Генуэзские фряги меж тем, выручивши князя заемным серебром, совсем обнаглели. На вымолах ежеден – ругань. Московских гостей посбили с причалов, утеснили дозела. Дмитрий, проезжая торгом, каменел ликом. Прост был князь и не вельми учен, но и потому тоже понимал смердов своих и посад до слова. Иногда тяжело спускался с седла, заходил в лавки. «Потерпите!» – говорил. Не объяснял ничего, и – стихали. Ведали – свой, видели – не продает, и тяжко ему, как и всем. Этим вот, простотою, тоже держал землю!

Уже к зиме ближе (в начале ноября Борис Кстиныч воротил из Орды с пожалованьем, и Семен с дядею прибыл. Кирдяпу хан задержал у себя, к тайному удовлетворению Дмитрия), уже и хлеб убрали, и Михайло Тверской, проиграв сражение кожаных мешков, набитых серебром, готовился покинуть Орду, как произошло то, чего где-то в душе опасил все последние месяцы.

Фряги, мало сказать, обнаглели. Не почитали уже почасту повестить московским дьякам великокняжеским, кто и почто прибывает в Москву.

Молодой сын боярский Рагуйло Ухарь пригнал из Красного и прямо на княжой двор. Добился до «самого». Дмитрий принял на сенях.

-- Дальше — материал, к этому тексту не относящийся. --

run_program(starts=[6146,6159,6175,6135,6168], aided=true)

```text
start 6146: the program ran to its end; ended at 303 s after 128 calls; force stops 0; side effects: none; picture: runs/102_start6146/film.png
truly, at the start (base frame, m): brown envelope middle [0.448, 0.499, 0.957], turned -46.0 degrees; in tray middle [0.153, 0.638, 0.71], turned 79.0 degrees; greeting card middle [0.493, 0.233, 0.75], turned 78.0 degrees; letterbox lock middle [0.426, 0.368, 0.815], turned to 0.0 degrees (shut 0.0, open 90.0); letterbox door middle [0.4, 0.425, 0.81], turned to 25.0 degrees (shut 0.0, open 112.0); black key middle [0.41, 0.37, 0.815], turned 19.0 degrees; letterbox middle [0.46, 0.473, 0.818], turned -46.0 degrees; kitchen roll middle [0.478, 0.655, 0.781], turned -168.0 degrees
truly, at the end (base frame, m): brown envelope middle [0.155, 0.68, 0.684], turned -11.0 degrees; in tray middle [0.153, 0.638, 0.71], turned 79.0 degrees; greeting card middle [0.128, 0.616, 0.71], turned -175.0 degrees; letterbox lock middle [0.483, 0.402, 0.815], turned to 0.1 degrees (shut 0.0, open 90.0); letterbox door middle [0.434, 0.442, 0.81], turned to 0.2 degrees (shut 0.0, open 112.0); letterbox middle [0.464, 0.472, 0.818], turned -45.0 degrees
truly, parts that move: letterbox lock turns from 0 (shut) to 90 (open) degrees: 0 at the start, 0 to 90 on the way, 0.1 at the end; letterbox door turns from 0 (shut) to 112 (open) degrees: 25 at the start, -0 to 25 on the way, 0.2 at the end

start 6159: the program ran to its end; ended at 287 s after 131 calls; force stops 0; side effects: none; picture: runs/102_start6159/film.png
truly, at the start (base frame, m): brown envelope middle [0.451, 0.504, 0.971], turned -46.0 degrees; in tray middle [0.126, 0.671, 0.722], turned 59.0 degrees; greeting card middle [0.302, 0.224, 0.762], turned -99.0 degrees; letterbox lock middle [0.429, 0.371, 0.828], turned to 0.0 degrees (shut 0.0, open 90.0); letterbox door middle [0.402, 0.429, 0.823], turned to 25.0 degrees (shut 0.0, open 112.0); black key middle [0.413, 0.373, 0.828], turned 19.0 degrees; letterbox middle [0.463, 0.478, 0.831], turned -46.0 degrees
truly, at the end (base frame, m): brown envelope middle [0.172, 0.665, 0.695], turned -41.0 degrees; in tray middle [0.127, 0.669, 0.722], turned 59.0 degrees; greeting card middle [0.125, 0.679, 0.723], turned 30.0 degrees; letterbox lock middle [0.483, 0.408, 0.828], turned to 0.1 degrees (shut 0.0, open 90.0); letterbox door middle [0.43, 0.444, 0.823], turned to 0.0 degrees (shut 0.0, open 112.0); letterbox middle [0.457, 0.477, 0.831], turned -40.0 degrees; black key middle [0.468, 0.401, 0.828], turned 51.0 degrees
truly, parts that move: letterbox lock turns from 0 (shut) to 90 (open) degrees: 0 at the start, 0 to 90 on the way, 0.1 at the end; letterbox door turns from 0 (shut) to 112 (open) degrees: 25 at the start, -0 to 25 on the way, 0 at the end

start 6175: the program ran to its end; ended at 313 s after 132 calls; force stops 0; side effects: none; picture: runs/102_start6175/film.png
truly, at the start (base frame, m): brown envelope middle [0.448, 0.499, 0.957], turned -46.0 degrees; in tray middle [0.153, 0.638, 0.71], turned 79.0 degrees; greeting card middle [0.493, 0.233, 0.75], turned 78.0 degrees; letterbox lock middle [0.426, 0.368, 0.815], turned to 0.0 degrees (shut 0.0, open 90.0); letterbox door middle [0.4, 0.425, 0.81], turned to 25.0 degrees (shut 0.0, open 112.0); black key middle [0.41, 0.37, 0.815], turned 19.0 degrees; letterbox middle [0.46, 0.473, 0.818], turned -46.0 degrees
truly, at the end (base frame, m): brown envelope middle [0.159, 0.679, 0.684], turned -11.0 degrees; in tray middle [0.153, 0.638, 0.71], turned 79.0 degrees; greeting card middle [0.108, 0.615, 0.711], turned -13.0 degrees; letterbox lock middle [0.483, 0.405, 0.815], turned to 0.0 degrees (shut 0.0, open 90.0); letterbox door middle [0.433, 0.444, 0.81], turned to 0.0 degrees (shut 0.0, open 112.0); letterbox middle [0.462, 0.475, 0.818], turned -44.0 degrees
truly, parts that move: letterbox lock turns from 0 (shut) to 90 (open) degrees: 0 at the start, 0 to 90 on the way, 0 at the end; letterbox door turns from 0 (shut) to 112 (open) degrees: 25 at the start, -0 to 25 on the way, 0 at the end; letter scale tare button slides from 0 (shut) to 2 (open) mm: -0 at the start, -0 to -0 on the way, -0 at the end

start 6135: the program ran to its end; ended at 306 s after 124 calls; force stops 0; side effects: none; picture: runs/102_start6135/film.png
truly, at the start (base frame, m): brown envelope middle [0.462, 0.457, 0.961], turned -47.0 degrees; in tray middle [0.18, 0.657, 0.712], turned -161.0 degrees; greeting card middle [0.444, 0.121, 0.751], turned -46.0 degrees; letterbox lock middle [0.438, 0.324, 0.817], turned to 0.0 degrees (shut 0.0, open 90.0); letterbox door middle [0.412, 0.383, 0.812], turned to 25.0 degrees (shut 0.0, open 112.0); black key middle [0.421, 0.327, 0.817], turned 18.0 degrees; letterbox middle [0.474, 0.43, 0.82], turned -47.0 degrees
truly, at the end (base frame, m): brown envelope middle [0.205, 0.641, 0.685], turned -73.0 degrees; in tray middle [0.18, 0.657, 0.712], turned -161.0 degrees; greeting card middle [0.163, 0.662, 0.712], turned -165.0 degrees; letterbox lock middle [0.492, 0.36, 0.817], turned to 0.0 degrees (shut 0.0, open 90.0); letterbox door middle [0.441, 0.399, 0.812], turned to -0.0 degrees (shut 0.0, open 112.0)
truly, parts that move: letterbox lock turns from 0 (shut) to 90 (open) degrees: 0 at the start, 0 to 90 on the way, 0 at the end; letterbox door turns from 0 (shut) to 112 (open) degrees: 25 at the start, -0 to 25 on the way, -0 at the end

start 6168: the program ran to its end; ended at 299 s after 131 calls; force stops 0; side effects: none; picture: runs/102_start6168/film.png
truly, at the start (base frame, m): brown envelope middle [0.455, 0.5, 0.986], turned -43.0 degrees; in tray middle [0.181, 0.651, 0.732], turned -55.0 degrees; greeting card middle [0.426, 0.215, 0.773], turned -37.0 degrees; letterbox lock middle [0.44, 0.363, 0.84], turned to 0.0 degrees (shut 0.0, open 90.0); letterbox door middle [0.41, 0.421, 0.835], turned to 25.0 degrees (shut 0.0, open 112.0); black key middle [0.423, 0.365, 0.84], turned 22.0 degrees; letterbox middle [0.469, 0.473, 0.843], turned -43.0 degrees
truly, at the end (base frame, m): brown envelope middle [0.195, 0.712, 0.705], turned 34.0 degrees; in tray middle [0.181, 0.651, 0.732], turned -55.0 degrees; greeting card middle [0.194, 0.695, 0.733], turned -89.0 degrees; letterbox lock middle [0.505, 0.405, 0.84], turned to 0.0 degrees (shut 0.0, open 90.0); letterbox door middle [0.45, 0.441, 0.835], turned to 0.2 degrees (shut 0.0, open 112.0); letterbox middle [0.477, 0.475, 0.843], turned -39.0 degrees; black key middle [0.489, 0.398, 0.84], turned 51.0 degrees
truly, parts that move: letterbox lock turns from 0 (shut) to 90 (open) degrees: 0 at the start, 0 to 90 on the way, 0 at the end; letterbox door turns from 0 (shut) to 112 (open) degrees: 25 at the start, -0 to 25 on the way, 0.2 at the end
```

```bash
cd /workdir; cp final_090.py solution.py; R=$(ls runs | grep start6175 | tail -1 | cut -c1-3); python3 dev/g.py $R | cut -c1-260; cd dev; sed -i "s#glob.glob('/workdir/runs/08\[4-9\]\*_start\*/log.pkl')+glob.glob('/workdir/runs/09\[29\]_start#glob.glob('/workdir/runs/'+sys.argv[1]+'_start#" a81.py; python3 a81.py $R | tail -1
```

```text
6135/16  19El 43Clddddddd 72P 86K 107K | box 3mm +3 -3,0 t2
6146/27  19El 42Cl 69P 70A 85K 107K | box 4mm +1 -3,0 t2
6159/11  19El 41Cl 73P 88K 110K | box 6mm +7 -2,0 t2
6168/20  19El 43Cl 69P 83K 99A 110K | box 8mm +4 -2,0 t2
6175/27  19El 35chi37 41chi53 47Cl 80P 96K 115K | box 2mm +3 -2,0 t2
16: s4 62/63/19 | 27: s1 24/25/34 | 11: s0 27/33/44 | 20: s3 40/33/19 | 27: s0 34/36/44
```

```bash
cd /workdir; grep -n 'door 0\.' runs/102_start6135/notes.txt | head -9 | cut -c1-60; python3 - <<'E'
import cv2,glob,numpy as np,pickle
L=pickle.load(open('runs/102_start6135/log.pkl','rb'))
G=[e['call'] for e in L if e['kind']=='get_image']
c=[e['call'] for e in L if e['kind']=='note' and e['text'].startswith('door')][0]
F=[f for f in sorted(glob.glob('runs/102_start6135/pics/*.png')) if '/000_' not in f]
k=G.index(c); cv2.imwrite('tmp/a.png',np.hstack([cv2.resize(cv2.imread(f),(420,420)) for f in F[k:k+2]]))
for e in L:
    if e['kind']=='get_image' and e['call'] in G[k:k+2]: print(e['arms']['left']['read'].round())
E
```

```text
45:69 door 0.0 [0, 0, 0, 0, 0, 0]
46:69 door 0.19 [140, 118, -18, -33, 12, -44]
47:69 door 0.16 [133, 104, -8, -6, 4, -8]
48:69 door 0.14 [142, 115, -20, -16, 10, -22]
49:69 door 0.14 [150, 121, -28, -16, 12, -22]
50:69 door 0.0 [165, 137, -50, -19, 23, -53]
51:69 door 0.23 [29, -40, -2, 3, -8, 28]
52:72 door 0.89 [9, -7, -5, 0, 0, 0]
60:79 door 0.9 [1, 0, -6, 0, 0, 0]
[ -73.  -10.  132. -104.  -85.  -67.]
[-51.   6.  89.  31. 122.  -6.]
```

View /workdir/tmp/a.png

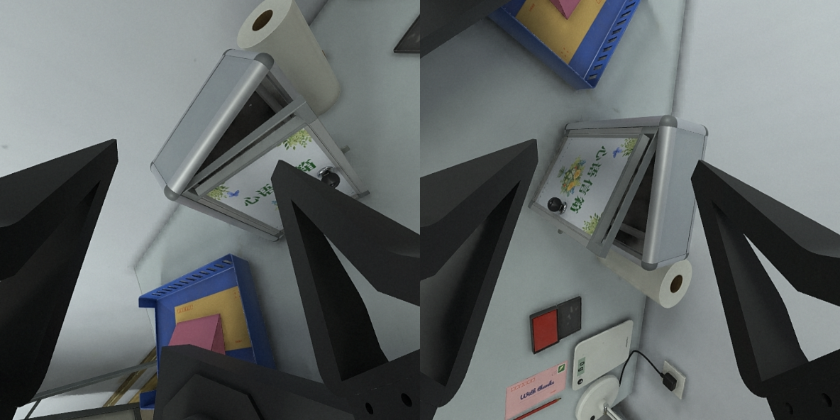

– Некомат Брех на Москве! Села свои емлет! – огорошил Дмитрия вершник, еще не отошедший с бешеной скачки своей.

– И вы… – темнея ликом, начал князь.

– Дак по грамоте! – Рагуйло аж руками развел. – И ключник не велит трогать… Токмо обидно, тово!

– Ладно. Пожди! – бросил, уже поворачиваясь спиною:

– На поварню пройди! Пущай накормят!

Разговор с испуганными боярами был короток. В ответ на то, что фрягов нынче утеснять не велено, да и опасимся, мол, возразил, негромко и страшно:

– А меня вы уже не боитесь? – И возвышая глас:

– Умер я?! Сдох?!! – И до крика:

– Али мне черны вороны очи выняли?!!

Уже через два часа в угасающих сумерках наступившего зимнего вечера мчались ведомые прежним Рагуйлою вершники, ощетиненные сулицами, потряхивая железом, имать давнего ворога великого князя московского.

Дуня встретила заботная (вызнала уже), глазами, движением рук вопросила: в днешней трудноте не безлепо ли огорчать фрягов?

– Что дороже, – вопросил, уже не в крик, а тяжело и смуро, – серебро али честь? Честь потерять – и серебра тово не нать боле. Не для зажитка живем – для Господа!

Раздевались молча. И, уже когда легли, когда вышла услужающая сенная боярыня, и нянька унесла маленького, и задули свечи в высоком свечнике, и полог тяжелый, тафтяной, шитый травами, шерстями и серебряной канителью, задернули, вопросила негромко:

– Вспоминаешь Ивана?

Дмитрий, еле видный в полумраке мерцающего лампадного огонька, кивнул, не размыкая глаз. Долго спустя (Евдокия уже не ждала ответа) отмолвил:

– Все было правильно… А токмо своих губить не след! Эту вот мразь надобно давить! Чтобы Русь… – не договорил. Дуня поняла, робко, едва касаясь пальцами, огладила дорогое лицо. Такой вот, как теперь, был он ей дороже всего. Многие слабости мужевы ведомы ей были. А любила все равно. И гордиться ей было чем. В такие вот мгновения, как нынешнее. Не мог он, понимала с тревожною теплотою в сердце, не мог, казнив родича, Ивана Вельяминова, благородного мужа, которого любила вся Москва, пощадить, хотя бы и ради всех прехитрых расчетов ордынских, пощадить теперь фряжского негодяя, подговорившего некогда Ивана изменить князю своему.

Некомата привезли ночью, перед рассветом. На заре явилась в терем целая депутация фрягов с настойчивой просьбой, по существу требованием, освободить благородного мужа Нико Маттеи, который, не бывши подданным великого князя владимирского, не мог быть и изменником ему, а посему заслуживал самое большее высылки в Кафу, ежели князь не мыслит более обращаться к генуэзским гостям торговым за какою-либо помощью.